We’re getting close to the main event now, so EvPhil tries to apologize to Erica for the way things went down. “We can talk about that later,” she insists. The sweet moment is tempered when Phil is convinced this sick daddy-to-be is asking him to father his unborn child when all EvPhil really wants is a glass of water. He’s in such pain that he insists Gail start surgery, even though she’s not ready; it’s nighttime, and she’s performing this operation by headlamp because it’s still the same night, apparently. With Todd assisting over a couple of ketchup spots and Gail’s medical vocabulary restricted to terms like “the clampy thing,” The Knick this is not, but Gail’s fraught emotions as she yells about her patient philling up with blood (sorry) are pretty terrifying.
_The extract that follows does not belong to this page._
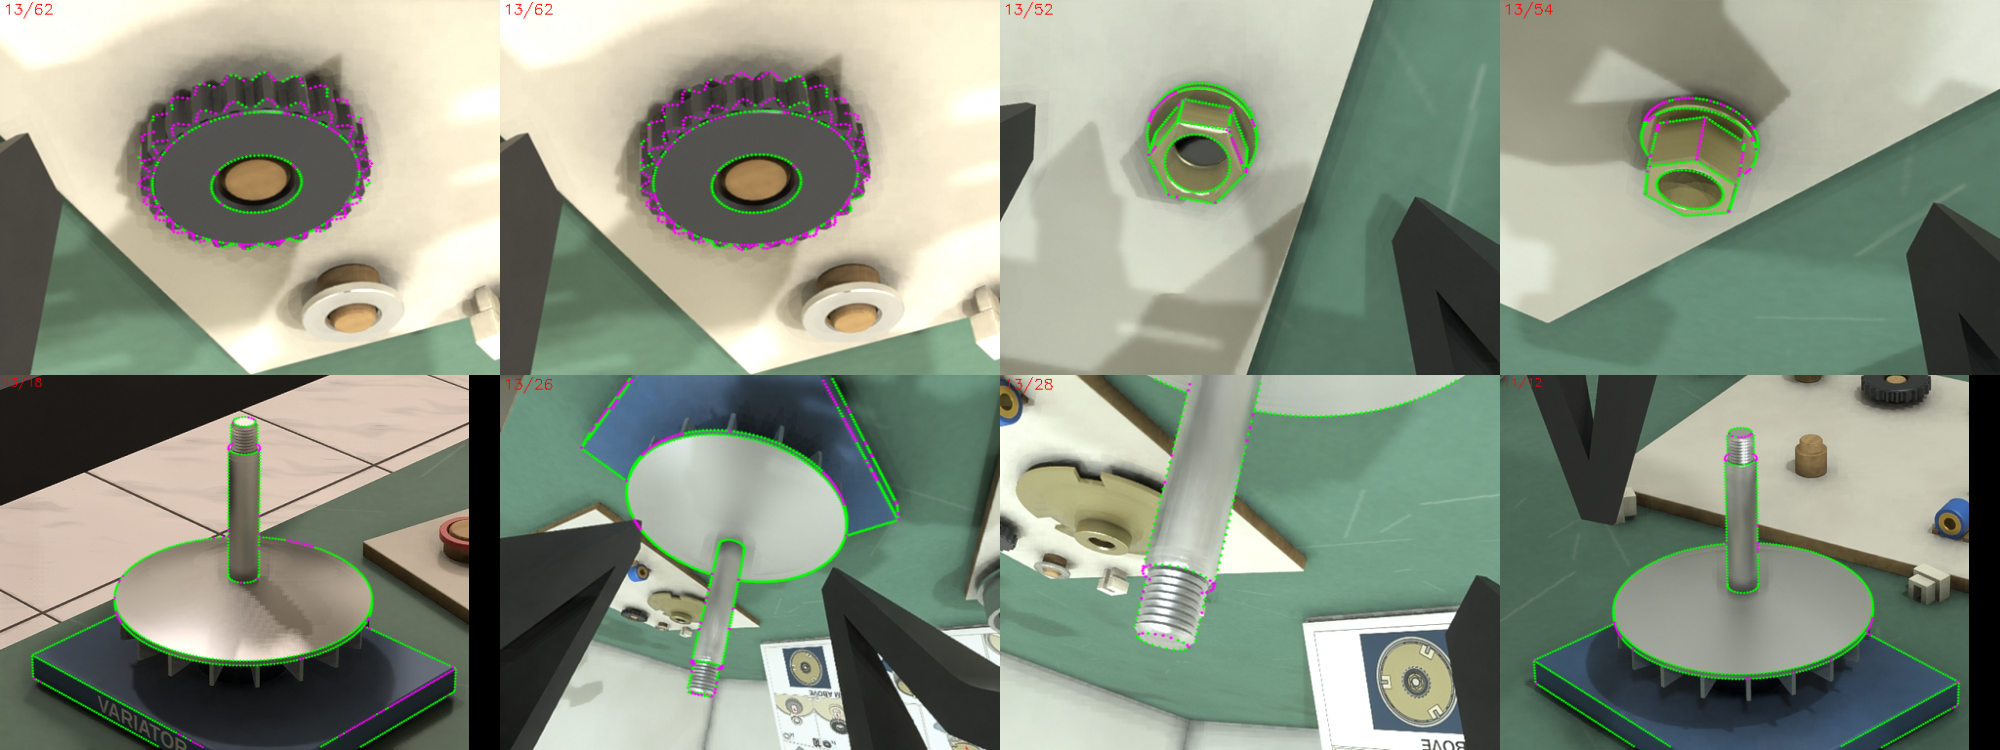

We end on a stressful surgery scene, intercut with Mike Miller making his descent from outer space, and the unmistakable sound of a flatlining monitor.

So, EvPhil is totally dead. Sad, but inevitable — for nomenclature reasons alone. This show can offer us goofy puns and sight gags every week, but the episodes that pack emotional gut-punches are the ones that stick. Once Mike Miller washes ashore in the spring, he ought to freshen up this disparate band of survivors and teach us some great new faux-swear words. They say it takes a village to raise a child, and I sure hope Erica’s baby is ready to hatch when the Malibu bunch returns next spring. New blood will serve Last Man well.